We’re shopping in this household. But only of the window kind at this stage, and Toyota has itself to blame. We’re not about to step inside with any real intent yet. A resounding own goal for Toyota. Many, in fact. One for each time a potential buyer (such as us) asks this simple question: ‘Yes, but does it come with a diesel?’ and to which the answer is ‘no’. And for as long as that ‘no’ is the standard response, fists clenching ready cheques will punch at nothing but air.

And our frustrated salesman proves the point.

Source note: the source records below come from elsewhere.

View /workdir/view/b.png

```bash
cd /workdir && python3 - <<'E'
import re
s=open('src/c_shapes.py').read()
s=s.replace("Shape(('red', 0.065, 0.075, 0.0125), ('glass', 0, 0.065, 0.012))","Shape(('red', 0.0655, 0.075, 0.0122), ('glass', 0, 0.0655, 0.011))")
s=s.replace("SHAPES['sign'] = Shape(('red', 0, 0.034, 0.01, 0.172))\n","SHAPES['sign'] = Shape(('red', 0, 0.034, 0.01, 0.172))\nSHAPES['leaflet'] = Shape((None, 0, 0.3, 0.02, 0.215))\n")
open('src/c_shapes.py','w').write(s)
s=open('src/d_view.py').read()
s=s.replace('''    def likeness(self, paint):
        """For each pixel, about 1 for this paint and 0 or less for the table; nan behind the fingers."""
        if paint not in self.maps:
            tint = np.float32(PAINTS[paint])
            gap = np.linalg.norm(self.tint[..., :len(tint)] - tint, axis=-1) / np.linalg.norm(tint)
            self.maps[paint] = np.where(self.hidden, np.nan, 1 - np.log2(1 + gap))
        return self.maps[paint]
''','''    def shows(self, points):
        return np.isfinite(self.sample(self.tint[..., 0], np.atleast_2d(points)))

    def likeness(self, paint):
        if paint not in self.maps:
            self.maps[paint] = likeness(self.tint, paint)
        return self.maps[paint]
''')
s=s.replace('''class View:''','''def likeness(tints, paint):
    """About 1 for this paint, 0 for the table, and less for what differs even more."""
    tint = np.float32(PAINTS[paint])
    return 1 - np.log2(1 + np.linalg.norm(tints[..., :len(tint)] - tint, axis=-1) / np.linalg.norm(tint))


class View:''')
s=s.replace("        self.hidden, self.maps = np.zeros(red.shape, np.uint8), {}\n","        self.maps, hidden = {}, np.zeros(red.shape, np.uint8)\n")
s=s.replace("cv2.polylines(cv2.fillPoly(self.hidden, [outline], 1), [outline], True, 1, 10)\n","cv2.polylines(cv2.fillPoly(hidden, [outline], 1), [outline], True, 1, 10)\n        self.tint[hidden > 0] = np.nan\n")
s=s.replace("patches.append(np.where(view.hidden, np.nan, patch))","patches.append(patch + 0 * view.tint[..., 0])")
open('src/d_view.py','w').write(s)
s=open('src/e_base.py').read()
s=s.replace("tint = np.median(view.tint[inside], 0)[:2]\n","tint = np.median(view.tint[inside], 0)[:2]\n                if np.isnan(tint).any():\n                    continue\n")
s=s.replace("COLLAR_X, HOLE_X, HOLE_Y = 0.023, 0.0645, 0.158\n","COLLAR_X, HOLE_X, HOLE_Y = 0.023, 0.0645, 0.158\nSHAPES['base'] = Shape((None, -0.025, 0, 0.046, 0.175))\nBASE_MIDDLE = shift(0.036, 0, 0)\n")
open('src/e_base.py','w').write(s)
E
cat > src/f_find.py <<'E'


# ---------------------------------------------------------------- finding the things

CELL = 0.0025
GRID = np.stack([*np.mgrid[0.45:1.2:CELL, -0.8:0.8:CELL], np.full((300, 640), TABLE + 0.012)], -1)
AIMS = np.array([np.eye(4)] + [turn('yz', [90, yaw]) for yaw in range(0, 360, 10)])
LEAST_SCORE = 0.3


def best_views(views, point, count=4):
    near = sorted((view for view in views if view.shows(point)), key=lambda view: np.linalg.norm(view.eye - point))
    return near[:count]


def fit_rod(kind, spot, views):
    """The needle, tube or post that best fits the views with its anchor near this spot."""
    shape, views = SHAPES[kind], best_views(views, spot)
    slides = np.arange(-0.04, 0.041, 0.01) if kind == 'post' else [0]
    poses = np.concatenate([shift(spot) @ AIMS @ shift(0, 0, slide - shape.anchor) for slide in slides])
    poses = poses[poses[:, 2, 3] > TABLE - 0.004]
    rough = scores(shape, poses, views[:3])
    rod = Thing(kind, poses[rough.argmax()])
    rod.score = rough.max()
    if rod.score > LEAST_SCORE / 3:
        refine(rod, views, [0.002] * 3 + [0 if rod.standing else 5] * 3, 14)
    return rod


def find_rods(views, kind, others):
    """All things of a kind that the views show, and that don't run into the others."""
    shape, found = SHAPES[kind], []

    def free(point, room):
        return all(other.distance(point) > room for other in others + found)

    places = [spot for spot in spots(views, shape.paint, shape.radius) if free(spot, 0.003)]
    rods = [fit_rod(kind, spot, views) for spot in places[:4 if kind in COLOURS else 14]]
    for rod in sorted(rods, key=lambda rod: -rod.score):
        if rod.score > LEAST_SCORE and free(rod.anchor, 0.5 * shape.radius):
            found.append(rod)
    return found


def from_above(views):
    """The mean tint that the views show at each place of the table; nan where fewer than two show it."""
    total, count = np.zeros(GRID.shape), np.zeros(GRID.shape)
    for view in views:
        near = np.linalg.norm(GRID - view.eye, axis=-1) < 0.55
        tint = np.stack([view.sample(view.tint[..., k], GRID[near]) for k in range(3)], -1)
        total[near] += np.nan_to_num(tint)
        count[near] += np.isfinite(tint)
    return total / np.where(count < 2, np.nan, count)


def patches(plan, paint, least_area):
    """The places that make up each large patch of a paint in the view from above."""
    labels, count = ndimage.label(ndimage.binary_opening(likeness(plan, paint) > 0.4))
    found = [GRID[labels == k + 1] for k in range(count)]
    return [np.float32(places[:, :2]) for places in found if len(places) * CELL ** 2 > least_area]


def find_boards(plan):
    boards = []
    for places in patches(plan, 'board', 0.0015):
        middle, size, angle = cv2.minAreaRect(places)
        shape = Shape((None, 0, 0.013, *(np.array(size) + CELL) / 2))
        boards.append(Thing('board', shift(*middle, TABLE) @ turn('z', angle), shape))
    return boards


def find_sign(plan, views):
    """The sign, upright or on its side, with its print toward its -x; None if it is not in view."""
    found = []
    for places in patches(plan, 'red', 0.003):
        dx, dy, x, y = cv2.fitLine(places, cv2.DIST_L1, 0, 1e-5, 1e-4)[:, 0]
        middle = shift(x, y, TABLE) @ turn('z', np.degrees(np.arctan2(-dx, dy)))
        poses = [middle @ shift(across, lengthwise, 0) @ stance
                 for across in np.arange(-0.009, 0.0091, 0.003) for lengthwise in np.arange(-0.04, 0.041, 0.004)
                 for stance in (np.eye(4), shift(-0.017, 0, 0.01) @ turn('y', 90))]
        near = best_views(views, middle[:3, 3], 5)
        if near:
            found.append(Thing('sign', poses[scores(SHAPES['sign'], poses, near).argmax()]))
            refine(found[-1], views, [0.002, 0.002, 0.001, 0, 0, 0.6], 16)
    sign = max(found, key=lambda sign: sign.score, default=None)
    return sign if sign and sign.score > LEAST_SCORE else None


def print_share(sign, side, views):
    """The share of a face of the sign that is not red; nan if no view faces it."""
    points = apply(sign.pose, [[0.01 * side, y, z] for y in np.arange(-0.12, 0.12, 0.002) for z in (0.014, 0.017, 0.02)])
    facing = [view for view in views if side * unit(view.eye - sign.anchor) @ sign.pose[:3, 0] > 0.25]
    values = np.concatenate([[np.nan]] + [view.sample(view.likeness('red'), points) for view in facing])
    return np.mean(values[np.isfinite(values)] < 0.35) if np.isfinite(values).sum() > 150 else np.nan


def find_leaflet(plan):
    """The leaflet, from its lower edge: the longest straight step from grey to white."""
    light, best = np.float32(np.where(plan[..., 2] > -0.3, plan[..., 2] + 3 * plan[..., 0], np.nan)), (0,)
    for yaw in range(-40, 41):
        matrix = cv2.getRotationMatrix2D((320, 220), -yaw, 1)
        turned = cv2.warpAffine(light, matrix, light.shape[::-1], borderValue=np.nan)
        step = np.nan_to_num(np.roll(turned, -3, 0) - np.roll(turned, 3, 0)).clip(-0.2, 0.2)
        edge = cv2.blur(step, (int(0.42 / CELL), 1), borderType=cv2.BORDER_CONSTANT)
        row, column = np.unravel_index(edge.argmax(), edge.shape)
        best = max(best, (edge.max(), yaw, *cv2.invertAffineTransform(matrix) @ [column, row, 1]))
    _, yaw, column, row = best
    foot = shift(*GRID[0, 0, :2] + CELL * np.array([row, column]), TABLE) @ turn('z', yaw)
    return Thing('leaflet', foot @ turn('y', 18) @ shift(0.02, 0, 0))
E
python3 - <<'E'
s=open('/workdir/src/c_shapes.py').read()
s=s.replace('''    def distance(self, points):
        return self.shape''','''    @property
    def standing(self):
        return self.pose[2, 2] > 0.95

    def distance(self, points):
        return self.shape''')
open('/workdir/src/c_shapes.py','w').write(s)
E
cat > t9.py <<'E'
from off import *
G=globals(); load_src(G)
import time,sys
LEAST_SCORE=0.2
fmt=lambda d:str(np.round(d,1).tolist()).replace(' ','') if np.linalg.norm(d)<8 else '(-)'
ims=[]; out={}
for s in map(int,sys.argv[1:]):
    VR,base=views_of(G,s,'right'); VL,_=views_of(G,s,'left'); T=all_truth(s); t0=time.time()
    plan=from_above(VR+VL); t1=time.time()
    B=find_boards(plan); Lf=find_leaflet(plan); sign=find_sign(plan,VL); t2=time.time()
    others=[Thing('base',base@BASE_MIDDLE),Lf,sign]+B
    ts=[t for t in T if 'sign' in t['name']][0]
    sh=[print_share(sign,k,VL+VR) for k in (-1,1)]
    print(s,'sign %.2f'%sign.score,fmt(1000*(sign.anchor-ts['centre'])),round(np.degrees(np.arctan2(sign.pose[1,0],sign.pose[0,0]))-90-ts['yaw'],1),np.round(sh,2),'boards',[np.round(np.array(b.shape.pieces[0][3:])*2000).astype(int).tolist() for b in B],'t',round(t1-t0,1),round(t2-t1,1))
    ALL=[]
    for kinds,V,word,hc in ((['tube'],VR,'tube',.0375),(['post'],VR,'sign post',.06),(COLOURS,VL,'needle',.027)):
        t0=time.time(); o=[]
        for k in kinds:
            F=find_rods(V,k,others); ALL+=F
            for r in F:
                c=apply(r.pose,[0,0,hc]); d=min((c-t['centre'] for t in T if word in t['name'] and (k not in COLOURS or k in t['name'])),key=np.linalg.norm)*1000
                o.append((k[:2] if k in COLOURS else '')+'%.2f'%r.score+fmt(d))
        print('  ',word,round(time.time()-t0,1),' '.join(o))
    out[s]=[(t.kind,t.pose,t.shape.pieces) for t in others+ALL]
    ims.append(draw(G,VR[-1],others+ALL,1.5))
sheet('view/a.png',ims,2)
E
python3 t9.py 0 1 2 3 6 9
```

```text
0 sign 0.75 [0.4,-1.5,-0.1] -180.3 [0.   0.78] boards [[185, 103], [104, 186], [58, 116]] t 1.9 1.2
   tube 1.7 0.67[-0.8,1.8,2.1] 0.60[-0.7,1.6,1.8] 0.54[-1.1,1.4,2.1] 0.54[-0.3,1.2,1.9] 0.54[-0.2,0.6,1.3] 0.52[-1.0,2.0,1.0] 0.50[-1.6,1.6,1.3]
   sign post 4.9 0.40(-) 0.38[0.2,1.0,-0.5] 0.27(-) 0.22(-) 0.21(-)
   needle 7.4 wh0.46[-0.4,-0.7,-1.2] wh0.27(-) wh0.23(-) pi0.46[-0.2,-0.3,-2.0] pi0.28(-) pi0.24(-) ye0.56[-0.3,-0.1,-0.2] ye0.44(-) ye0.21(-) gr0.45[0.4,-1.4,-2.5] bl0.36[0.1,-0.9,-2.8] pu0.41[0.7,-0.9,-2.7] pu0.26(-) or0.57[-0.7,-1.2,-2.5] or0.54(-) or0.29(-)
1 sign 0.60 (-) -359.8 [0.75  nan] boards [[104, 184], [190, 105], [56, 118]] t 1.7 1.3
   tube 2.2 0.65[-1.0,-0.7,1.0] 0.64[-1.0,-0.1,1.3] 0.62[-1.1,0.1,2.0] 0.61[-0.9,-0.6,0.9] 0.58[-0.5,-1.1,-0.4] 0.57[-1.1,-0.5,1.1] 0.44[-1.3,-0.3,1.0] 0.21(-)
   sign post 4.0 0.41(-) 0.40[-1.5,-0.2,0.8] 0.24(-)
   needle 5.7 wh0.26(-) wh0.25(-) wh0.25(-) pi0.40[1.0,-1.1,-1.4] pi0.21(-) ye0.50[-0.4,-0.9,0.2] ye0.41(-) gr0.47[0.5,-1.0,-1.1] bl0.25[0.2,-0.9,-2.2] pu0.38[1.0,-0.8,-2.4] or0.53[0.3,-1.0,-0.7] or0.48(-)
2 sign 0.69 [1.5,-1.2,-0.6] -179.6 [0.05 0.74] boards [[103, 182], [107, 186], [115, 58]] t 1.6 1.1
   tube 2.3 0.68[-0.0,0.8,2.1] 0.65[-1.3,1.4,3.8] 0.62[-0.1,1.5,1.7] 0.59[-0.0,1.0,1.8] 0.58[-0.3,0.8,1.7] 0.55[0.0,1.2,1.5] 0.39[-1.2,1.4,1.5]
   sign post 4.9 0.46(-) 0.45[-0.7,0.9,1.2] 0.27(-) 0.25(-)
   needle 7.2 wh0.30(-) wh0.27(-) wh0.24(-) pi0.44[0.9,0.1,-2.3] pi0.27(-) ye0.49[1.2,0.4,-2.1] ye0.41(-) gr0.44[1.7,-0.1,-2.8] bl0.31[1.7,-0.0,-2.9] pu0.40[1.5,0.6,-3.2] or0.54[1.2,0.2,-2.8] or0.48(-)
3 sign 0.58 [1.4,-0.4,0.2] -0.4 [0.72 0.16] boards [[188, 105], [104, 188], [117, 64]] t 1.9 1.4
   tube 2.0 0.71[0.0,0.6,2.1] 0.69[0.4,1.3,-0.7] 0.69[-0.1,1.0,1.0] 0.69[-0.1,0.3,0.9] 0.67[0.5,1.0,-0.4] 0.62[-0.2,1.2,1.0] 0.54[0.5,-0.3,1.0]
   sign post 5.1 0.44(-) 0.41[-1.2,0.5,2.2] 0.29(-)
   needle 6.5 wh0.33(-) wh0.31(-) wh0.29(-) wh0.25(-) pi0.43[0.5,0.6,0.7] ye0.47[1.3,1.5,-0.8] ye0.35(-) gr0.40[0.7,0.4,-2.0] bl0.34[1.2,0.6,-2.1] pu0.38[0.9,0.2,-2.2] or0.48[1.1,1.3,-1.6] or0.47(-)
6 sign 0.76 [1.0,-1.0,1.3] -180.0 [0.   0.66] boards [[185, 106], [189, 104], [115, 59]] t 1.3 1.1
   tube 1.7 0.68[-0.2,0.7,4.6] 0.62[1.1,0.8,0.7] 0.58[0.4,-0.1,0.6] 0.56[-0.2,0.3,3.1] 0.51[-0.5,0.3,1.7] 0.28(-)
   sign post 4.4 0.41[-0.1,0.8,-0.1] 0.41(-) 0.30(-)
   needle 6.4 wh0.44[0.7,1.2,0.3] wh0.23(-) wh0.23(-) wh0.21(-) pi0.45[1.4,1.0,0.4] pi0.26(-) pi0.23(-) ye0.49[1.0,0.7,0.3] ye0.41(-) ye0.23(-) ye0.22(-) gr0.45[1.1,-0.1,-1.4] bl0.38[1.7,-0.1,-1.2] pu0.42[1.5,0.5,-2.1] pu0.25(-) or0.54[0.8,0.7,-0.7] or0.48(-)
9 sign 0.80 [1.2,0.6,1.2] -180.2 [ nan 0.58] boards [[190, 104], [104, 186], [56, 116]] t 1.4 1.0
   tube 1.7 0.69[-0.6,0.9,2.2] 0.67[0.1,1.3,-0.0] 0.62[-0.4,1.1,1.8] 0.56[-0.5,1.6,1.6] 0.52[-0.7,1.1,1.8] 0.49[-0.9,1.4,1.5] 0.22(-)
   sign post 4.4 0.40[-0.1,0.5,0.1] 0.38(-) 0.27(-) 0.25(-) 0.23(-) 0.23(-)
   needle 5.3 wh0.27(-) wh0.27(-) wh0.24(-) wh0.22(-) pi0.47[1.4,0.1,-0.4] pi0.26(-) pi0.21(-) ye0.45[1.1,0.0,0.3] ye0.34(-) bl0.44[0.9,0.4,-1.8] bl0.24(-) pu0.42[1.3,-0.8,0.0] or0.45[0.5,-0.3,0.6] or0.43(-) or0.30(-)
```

Toyota hasn’t released details on a forthcoming diesel—or so he says. I bet they haven’t, nor let on that one is in the pipeline, they want to move FJ Cruiser units now, as does the hapless salesman who watches commission upon diesel-fuelled commission walk out of the door.

He doesn’t like me because I’m the brakes to this buying expedition. I can tell that he’s thinking that I’m a crank. Which I take as a compliment in the context of all things car. I insist that it must be the diesel or nothing. Backed into the corner he makes a last stand. ‘In the US,’ says he, ‘they like the petrol and it sells well.’ Perhaps, but his argument is unconvincing. That’s like saying that apples sell better than apples. Where are the comparative pears?

We want the Cruiser. It’s the ‘compromise 4×4’ that we have settled on, and believe me, there were skirmishes. A 4×4 and not a soft-roader is what’s wanted. Still, it’s a rocky road yet as in this household as we march to very different drum beats. Hers makes the bigger noise. Down to her cardiologist cheque against ’my man about the house sat at his keyboard’ dribble.

Even though she-who-must-be-obeyed is ignorant on the subject of cars, she has definite opinions, always hard to unhinge. I really do want her in a ‘specialist doctor’s car/4×4’. It’s only right. At the hospital are gathered in the doctor’s bays the usual fare: BMWs, Mercedes, Audis. A Lexus. 4x4s? One decently new M class, one BMW X5 (no X3), and then predominantly most things Land Rover. Discovery 4, Range Rover, Range Rover Sport. A well-specced timeless Defender.

And a sole crappy 2003 Jeep Cherokee CRD. That’s hers. I want it gone, and yesterday already. And I’m sure it’s going to help my cause. It’s about to throw its toys finally and emphatically out of its cot, and force my wide’s recalcitrant hand. I can’t wait. Or couldn’t until I was side-swiped by the FJ’s lack of a diesel.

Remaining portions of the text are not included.